The sunshine of a child's
Laughter reaches from afar
To touch this mother
Now withdrawn
Within

Tears fall from distant eyes
Upon her house of cards
As wordless cries breaking
Apart her peaceful facade
Disillusion her sanctuary
Of haunted contentment

She reaches into her box
Taking out the lock of hair

Closing her eyes
Shutting her windows
Curtains now drawn

Through fingers
Twirling her hair
That never rests
Her head cannot
Be laid to rest

Never to be
Laid to rest

Twirling

Withdrawn once again
Systematically she begins
To reclaim her silent refuge

Rebuild her house of cards
Create a more suitable home

For her daughter
To live outside

Of her forever silence 


*   *   *   *   *   *




Author Notes:


Me Mum has always been intrigued by the way I always seemed 
so completely content as a child, especially when I had a deck
 of cards at me disposal. So content in fact that I never seemed to 
want or ask for anything at all. I'm still that way in the 
sense that I  rely on me mind to keep me entertained. 

She always says that she has yet to hear me say that I am bored. 

Aye, if yer bored, then yer boring, 'eh?


As a child, I wouldn't talk unless I absolutely had to until around 
the age of eight, my quietude earned too many doctor visits, 
but when yer juss don' wanna talk, there really is no cure. 
According to Mum starting as a toddler, I would sit fer hours 
and play with a deck of cards, looking at the images each card 
depicted and laying them out in front of me in various patterns, 
but never bending or losing a single one of them.
Later on, around the age of four, she said was when I started 
to build houses out them, and as my skill at this progressed, 
so did the number of decks of cards, usually four decks 
would keep me busy fer a few hours. She also said that if they 
fell while I was building them, she would get so upset, 
especially if someone else knocked them over on purpose, 
but I never seemed bothered or upset at all when they would fall, 
rather I would juss start over. 


When I asked her to go with me to shop fer a coffin, 
at first she was shocked that I asked her fer anything at all, 
and tol' me she's been waiting/wanting fer me to do such 
fer basically me whole life, but was also very saddened 
by the fact that when I finally did reach outside meself fer her 
that this was me request. Then she said she would go with me if 
I would try to explain how me mind would go about finding 
contentment if I were in her shoes and lost a daughter who acted
 juss like I have all me life. Oi! That's a tough un I told her, 
but the look on her face told me that me request wasn't exactly
 an easy one either. 

On 'coffin day', she spoke a lot about me house of cards 
I used to build, she said she would love to find the same kind 
of contentment I seemed to have while building them, 
especially if the coffin was going to wind up being put to use. 

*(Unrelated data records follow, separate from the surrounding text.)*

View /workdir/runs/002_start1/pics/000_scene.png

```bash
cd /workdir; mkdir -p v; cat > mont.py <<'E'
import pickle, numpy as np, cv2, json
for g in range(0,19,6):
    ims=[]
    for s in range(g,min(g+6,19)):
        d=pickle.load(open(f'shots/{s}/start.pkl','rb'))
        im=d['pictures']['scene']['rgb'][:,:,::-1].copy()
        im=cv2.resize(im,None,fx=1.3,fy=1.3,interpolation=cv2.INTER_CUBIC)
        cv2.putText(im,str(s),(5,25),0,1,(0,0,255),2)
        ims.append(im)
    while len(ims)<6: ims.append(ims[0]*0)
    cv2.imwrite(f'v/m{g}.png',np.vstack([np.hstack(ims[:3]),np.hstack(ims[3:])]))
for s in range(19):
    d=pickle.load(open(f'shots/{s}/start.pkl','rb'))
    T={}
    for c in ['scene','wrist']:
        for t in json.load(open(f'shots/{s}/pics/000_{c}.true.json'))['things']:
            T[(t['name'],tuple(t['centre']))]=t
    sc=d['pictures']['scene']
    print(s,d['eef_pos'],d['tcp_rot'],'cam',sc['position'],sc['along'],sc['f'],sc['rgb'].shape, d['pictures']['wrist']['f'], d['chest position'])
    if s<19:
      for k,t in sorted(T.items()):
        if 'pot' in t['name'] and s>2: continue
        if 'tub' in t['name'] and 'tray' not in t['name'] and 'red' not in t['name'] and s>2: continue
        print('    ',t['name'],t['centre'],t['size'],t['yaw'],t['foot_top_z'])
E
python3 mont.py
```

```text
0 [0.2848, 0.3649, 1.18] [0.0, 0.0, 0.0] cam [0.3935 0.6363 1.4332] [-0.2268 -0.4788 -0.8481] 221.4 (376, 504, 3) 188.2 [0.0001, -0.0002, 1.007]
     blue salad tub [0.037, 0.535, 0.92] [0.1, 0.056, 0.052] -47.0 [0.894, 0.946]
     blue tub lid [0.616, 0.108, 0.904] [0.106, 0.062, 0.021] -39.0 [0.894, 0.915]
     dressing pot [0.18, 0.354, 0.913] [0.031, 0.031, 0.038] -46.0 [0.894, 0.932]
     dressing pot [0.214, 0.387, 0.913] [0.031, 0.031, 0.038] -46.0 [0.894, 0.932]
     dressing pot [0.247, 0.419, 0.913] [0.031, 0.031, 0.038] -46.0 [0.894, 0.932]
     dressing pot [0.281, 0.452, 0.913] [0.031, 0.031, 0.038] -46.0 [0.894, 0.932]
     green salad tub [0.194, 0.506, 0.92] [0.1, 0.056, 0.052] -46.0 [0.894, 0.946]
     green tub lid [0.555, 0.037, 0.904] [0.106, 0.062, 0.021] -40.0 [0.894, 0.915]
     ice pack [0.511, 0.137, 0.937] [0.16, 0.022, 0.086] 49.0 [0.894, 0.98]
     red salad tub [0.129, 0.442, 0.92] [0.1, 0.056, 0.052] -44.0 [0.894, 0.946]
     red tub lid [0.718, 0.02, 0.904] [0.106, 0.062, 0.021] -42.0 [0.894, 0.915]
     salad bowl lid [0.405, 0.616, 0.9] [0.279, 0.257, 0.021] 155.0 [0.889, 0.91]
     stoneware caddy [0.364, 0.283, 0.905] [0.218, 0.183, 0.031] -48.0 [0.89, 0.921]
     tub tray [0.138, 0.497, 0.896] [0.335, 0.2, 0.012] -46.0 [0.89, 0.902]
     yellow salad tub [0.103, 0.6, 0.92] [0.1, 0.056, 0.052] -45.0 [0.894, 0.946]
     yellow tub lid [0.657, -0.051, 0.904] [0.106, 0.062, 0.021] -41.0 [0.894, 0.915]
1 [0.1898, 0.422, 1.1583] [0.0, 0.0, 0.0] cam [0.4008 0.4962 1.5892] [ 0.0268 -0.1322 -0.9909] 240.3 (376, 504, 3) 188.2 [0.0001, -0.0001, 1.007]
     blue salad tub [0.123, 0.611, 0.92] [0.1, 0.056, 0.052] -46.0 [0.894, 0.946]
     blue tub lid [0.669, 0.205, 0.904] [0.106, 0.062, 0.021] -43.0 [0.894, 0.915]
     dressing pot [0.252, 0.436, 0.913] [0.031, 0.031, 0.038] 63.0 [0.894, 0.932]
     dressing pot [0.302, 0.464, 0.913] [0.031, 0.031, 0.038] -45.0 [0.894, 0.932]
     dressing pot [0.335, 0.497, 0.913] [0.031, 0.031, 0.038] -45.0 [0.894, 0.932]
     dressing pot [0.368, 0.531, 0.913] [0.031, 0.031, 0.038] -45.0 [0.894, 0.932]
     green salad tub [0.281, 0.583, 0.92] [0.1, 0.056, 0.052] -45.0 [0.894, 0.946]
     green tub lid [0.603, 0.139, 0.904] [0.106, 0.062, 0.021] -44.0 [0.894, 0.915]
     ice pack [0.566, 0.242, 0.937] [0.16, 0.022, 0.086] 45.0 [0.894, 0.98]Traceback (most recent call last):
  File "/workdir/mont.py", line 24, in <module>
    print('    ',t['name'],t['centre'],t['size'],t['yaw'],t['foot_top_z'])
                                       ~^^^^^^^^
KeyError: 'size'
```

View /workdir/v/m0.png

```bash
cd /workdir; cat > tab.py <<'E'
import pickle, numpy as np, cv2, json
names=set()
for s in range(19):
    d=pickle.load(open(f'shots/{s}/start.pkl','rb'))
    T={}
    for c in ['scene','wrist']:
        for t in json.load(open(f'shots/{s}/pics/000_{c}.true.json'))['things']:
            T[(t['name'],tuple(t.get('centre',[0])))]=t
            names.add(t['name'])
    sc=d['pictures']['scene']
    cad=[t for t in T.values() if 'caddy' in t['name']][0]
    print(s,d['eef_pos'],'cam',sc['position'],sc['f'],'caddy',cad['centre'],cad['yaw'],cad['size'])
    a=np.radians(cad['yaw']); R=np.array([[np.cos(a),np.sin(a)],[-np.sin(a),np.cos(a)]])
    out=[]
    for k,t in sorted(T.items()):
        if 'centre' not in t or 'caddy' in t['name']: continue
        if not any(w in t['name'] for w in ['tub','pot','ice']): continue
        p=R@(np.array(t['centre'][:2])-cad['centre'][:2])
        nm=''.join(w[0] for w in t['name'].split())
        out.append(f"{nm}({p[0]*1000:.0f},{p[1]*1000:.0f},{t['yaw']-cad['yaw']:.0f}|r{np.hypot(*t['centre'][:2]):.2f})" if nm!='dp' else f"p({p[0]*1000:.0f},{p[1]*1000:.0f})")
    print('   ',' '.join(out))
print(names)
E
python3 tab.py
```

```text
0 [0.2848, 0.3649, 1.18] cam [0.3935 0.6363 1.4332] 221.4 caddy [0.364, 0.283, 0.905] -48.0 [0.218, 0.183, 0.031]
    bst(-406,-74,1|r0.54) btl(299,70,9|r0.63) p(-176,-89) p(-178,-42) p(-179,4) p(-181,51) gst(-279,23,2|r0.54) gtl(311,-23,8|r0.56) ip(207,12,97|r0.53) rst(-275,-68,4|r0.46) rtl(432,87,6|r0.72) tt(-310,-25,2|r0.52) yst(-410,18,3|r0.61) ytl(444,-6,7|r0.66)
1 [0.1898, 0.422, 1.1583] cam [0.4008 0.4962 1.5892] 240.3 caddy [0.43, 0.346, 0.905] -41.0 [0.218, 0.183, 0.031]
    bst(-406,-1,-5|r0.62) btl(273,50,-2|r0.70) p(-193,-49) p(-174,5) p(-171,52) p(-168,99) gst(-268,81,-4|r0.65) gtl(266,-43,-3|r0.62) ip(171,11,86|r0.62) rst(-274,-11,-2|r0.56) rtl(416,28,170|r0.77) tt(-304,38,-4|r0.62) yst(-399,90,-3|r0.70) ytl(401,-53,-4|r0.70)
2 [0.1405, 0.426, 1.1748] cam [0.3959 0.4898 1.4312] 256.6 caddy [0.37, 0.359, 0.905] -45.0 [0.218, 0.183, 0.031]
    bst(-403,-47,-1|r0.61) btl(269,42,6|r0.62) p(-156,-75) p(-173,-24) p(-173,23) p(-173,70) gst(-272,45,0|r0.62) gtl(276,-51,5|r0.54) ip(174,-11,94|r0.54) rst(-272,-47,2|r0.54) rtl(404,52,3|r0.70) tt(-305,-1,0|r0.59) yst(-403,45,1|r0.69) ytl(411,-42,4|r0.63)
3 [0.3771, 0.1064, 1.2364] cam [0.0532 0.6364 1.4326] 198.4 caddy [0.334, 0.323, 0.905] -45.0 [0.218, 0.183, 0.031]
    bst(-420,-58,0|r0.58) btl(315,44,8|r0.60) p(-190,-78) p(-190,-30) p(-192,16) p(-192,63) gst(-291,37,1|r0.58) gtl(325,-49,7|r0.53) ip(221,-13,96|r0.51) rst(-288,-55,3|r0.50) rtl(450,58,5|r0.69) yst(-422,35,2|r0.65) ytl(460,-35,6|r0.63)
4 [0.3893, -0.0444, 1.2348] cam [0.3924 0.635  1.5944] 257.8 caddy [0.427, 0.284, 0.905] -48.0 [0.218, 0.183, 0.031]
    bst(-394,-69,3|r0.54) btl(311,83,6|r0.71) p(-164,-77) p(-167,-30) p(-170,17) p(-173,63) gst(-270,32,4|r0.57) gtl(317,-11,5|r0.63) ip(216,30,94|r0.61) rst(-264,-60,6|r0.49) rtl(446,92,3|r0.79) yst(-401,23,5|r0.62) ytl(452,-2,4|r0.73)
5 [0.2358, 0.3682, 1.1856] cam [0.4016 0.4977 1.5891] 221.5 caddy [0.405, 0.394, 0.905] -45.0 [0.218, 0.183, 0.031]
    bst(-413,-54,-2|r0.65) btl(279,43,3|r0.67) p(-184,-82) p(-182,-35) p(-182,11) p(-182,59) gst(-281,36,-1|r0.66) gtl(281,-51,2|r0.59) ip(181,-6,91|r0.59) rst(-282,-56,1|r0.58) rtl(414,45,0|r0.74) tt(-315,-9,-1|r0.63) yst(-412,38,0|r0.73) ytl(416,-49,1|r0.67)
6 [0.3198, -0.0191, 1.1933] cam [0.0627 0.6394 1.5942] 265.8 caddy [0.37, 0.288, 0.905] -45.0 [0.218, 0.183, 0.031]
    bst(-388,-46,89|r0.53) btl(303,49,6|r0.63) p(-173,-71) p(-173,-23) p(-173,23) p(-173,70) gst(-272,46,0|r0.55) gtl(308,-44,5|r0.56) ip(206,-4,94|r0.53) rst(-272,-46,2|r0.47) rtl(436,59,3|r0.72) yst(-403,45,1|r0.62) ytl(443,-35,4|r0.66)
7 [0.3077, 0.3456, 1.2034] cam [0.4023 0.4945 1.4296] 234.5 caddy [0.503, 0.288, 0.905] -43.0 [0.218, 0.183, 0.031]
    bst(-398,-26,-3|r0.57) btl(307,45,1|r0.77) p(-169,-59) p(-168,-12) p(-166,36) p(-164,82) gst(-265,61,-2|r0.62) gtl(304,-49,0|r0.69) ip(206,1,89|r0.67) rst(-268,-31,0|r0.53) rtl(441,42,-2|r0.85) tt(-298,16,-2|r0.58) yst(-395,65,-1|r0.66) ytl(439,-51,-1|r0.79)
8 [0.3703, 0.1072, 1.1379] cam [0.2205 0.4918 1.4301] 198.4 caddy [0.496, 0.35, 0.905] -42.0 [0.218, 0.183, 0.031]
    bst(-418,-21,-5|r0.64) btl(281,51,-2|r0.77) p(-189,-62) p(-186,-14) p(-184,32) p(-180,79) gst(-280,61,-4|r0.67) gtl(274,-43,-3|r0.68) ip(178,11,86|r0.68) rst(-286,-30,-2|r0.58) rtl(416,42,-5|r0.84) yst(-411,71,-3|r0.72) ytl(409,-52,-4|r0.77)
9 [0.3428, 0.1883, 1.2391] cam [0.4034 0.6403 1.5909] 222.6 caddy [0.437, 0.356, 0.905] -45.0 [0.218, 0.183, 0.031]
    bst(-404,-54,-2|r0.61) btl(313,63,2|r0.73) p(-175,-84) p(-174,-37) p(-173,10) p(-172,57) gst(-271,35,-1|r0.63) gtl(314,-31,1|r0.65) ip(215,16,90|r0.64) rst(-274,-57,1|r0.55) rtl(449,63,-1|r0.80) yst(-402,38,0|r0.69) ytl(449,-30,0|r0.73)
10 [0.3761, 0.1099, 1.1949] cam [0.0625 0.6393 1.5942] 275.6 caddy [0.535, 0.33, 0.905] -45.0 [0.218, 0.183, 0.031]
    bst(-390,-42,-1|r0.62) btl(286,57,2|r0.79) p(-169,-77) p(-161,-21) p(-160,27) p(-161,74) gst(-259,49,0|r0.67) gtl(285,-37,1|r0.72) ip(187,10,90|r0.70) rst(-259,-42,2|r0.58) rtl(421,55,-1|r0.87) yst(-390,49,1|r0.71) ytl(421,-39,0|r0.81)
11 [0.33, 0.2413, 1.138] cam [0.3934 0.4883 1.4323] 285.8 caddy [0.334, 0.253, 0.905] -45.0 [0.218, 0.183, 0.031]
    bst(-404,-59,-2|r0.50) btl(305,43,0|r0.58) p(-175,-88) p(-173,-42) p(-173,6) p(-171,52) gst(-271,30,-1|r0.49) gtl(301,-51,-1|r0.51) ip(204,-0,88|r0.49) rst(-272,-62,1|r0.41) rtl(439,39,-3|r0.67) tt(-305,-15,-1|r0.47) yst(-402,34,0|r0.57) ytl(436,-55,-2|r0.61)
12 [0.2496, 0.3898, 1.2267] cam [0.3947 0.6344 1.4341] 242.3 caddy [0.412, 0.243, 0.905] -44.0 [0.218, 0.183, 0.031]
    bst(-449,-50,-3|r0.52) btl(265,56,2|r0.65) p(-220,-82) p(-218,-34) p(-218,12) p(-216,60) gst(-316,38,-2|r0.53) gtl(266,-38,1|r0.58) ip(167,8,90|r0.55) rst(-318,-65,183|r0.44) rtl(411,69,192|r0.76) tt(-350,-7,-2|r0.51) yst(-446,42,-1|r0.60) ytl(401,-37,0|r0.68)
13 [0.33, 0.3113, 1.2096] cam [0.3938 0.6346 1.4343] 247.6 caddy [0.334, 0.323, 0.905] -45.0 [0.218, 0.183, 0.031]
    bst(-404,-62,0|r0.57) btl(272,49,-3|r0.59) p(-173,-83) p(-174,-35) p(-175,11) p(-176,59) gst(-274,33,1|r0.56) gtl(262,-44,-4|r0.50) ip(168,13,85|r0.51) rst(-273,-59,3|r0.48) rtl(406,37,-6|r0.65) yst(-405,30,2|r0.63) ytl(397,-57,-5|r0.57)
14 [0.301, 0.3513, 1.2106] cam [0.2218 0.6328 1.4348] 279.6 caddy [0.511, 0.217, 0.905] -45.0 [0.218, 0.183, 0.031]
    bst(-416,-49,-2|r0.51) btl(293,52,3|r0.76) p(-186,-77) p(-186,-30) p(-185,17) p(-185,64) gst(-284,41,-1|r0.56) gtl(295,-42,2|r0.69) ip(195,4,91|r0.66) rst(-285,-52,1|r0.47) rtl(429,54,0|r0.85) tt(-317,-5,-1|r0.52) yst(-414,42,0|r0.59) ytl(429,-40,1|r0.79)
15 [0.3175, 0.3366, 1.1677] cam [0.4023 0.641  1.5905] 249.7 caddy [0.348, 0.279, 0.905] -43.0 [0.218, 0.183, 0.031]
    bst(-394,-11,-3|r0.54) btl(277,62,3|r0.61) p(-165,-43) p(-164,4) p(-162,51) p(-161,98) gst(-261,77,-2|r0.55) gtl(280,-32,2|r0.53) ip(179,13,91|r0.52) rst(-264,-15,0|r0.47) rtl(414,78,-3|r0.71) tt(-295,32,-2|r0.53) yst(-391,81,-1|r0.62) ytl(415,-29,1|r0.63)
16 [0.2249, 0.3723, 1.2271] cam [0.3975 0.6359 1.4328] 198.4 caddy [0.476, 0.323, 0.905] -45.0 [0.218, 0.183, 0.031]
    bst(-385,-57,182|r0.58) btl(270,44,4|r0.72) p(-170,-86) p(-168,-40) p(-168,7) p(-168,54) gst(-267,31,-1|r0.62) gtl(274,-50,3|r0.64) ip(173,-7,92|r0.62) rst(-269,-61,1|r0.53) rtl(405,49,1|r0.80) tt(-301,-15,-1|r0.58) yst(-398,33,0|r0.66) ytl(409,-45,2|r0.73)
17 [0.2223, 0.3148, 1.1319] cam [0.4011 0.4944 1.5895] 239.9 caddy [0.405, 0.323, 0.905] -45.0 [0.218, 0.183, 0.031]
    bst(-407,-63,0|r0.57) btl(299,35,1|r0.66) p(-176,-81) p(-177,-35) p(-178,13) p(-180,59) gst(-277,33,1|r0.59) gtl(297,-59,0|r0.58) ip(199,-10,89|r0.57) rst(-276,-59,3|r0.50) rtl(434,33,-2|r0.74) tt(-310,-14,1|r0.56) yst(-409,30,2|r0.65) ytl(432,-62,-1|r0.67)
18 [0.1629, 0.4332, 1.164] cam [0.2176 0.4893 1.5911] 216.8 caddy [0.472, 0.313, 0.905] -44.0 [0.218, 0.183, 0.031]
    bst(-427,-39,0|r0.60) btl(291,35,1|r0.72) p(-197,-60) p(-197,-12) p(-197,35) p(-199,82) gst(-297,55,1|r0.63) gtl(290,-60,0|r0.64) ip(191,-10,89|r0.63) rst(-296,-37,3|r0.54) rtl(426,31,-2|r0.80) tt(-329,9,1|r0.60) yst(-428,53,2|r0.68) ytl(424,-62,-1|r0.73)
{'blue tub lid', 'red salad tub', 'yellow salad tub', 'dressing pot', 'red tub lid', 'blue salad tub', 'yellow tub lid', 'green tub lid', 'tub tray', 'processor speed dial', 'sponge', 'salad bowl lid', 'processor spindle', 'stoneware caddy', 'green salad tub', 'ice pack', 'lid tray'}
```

Believe, it was an intense moment, heavy 
so I told her let's juss go shoe shoppin' 
instead of coffin' shoppin'. 

Aye, laughter, me favorite rhythm... 


She kept askin' me stuff about me mind, how it works 'n' such.
Odd questions I thought, questions I wasn't really even sure 
how to answer, but knew I couldn't juss tap dance around 
them like I normally do when I talk to her about 
meself and me thinkin' thoughts. 


See when yer a kid who never talks, yer get
tired of bein' asked what yer thinkin' about all the time 
so yer mind sort of pre-selects/creates a few concepts to pass 
off instead of the truth as to not disrupts yer conceptual chase. 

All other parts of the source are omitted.